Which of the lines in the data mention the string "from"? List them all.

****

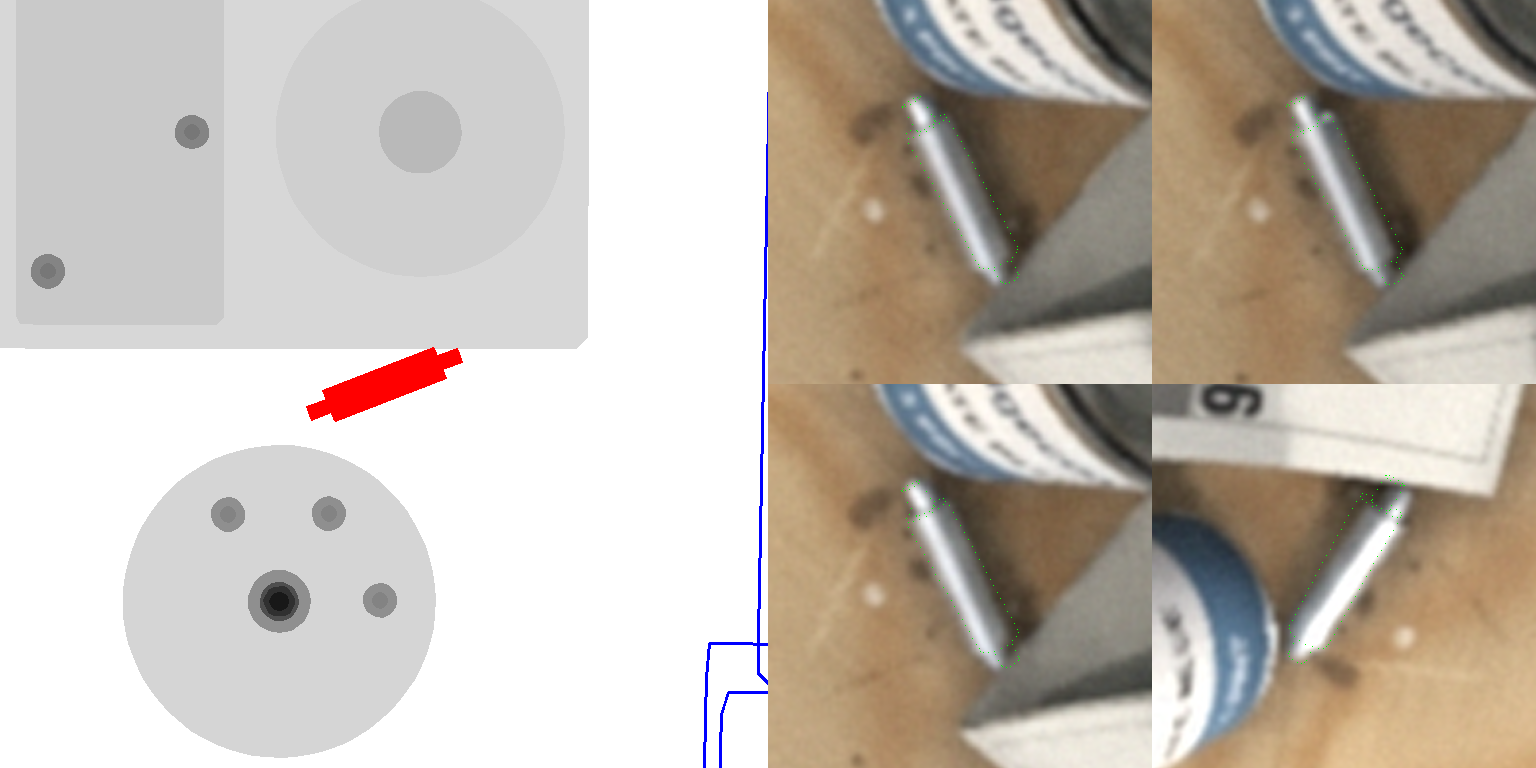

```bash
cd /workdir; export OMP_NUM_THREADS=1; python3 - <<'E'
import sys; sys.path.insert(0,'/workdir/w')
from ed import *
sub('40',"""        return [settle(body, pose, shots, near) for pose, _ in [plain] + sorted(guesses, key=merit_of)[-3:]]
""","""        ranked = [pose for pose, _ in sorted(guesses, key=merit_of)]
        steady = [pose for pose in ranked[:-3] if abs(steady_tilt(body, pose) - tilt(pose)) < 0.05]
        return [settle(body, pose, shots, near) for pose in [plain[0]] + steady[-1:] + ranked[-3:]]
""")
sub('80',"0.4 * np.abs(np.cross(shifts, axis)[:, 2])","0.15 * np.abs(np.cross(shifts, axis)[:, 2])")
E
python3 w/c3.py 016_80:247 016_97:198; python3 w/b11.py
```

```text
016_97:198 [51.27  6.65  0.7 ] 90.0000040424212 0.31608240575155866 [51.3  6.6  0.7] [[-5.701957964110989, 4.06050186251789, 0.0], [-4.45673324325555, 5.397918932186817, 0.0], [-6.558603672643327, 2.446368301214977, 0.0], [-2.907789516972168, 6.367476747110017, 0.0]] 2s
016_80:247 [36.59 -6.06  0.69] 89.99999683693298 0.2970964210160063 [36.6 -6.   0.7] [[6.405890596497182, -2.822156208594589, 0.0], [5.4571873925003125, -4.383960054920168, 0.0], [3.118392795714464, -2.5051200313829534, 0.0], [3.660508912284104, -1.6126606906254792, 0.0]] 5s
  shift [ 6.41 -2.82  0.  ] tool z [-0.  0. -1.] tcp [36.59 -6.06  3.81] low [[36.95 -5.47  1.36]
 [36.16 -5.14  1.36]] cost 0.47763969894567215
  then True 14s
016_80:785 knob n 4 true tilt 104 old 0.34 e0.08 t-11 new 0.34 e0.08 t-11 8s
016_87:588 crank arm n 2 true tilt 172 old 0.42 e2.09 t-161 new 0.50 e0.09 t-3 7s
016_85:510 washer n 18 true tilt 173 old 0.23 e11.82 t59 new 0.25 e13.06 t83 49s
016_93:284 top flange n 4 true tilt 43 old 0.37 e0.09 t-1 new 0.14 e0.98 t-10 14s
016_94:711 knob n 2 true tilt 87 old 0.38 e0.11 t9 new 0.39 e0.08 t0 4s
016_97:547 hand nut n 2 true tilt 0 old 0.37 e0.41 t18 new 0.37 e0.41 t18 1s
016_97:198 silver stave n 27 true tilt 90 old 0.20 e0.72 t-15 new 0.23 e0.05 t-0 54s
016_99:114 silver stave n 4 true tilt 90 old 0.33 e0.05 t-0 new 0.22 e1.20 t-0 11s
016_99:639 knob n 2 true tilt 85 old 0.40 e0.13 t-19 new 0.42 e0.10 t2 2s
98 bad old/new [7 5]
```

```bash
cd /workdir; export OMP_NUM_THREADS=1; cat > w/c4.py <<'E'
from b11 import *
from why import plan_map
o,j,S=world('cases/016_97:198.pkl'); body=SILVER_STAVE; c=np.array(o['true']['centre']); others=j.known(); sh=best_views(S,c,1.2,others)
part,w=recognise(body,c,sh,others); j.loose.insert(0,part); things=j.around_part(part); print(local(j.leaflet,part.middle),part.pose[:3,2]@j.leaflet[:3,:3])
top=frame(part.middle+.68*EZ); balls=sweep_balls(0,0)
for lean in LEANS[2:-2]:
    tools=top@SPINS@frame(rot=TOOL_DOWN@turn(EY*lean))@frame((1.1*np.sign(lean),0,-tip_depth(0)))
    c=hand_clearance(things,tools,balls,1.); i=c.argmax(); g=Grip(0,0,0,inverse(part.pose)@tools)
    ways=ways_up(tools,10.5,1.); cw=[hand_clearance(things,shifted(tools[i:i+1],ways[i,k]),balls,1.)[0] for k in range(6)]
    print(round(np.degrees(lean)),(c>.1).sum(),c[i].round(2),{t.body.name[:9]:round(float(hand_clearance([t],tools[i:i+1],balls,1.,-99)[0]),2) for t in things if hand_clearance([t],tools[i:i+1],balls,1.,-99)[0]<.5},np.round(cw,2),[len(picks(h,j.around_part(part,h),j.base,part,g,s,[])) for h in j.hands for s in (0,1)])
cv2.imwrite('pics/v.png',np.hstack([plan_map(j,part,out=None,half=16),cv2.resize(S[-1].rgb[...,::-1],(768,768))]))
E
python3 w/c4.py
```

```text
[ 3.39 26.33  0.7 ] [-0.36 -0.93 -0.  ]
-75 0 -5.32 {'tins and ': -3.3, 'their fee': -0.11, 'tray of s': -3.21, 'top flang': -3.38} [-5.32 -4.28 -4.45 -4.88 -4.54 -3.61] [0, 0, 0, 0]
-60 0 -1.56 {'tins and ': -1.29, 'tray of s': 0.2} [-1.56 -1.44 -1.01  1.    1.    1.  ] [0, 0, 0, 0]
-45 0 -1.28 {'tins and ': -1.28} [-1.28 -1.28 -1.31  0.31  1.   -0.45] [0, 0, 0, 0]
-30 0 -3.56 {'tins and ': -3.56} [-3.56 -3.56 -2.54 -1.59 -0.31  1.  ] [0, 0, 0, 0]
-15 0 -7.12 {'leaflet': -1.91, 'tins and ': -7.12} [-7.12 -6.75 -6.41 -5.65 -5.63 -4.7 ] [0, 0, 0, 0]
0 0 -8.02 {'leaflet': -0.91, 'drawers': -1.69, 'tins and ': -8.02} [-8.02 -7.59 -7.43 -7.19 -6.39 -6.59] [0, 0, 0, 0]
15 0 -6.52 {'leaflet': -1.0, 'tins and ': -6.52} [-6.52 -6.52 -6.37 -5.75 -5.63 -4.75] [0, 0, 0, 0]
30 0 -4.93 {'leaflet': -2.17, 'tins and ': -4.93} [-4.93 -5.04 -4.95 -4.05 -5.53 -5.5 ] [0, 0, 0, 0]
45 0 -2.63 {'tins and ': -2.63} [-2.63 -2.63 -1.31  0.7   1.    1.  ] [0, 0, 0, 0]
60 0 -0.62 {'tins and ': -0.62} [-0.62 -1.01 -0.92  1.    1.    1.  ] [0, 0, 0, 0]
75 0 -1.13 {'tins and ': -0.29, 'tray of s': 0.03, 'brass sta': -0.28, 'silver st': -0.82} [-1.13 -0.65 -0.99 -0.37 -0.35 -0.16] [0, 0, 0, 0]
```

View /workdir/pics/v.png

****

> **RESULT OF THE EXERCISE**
from ed import *
from b11 import *
from why import plan_map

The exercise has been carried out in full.